The Letter to the Romans
The Word of Faith vs. Self-Effort: Romans 3:27-4:25
False Pride in Self-Effort (3:27-31) Sometimes in our Christian walk we find ourselves tempted to look at another person and say to ourselves, "Well, maybe I’m not perfect, but at least I’m doing better than they are" Gradually, almost unconsciously, though never apart from our consent, we buy into this thought and begin to believe we really are better than others, forgetting that Paul told us that all alike are under sin and that no one is better than anyone else (3:9). It is not merely that no one is perfect, which everyone admits to be true, but there is no good whatsoever in our hearts at all.

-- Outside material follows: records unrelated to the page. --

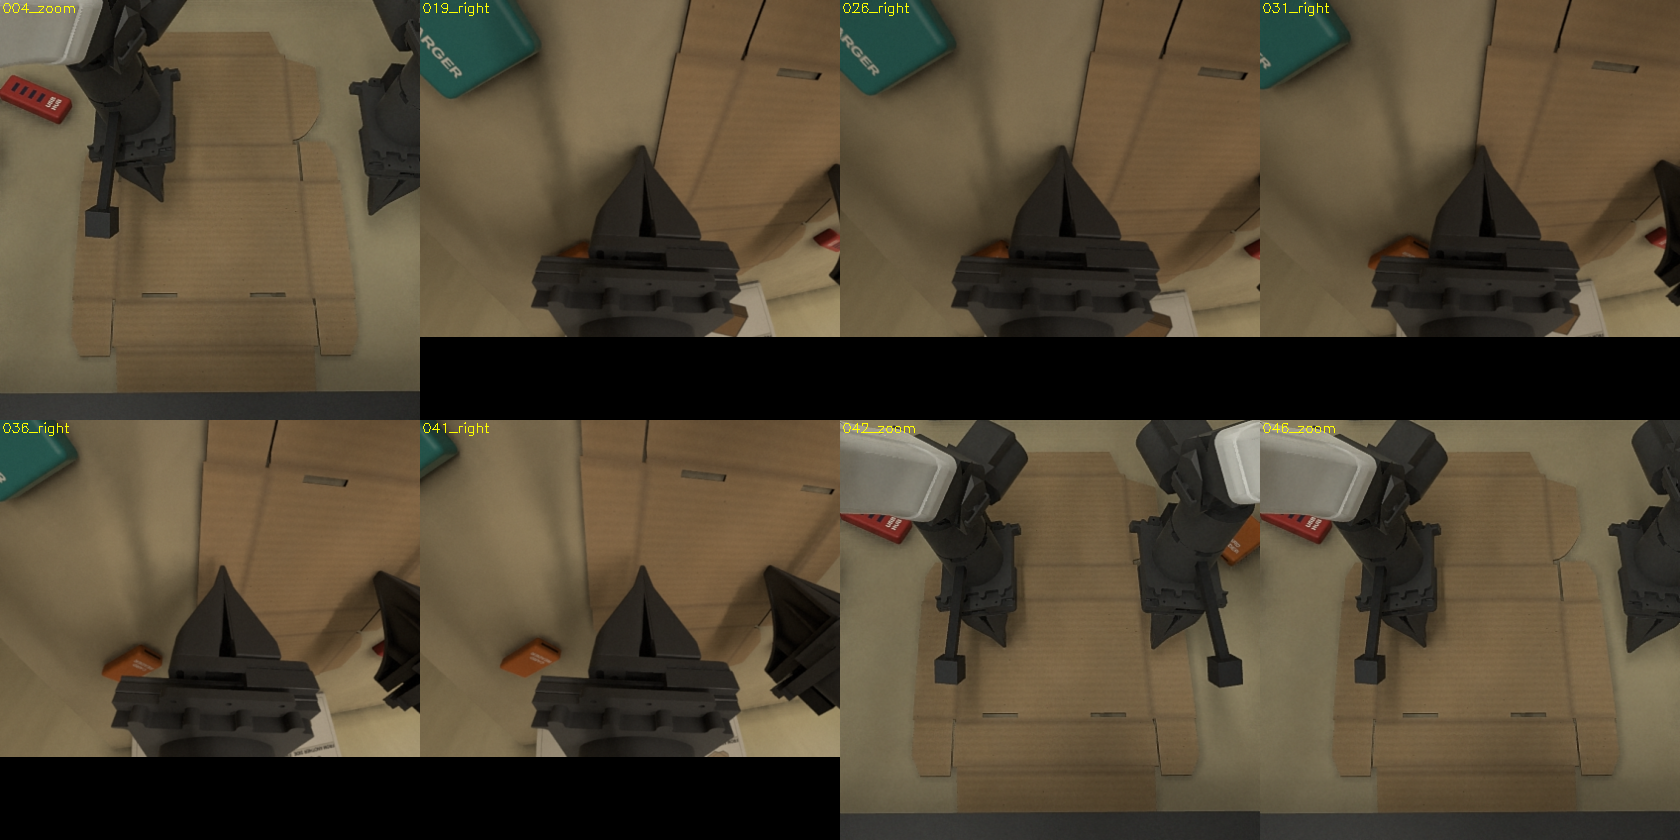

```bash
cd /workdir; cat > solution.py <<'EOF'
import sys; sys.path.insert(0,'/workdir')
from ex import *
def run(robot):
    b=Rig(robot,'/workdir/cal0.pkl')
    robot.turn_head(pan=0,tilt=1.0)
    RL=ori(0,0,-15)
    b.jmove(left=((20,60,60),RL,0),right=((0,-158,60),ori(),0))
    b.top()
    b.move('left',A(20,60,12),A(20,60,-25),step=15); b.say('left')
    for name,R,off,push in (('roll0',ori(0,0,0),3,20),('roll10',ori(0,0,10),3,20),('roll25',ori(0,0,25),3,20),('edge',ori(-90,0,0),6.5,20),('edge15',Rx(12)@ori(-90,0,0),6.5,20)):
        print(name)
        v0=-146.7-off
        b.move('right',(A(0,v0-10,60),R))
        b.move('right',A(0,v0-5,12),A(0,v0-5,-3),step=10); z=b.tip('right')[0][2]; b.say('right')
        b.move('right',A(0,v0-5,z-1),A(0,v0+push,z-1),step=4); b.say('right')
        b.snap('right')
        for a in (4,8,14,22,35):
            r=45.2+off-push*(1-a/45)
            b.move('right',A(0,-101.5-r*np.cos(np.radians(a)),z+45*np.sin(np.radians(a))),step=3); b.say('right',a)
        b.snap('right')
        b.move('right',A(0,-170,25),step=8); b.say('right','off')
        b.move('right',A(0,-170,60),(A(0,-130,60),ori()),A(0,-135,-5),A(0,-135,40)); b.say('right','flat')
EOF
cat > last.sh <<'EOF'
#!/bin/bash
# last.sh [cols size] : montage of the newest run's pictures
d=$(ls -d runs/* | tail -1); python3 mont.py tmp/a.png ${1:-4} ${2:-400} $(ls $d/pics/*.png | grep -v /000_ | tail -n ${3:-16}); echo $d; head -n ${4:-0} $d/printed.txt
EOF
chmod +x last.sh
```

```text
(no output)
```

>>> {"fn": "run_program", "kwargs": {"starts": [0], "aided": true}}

Paul says that no one seeks God, even if we vainly imagine that we did (3:12). Rather, out of the goodness of God’s he, He sought after and pursued us until we permitted Him entry into our hearts. We certainly did not impress God with our goodness, since Jesus had to die to satisfy God’s holiness and justice that required the penalty of death for sin (1:32; 3:25; 6:23). It cost God dearly to pursue us when we were still hostile toward Him (5:8). But that is the depth of God’s love for us and the heart of His intercession for the world: that He would send His own Son to take our place on the cross and to bear the penalty that we deserved. On the cross the fellowship of Father and Son was broken, so that our union with God might be restored.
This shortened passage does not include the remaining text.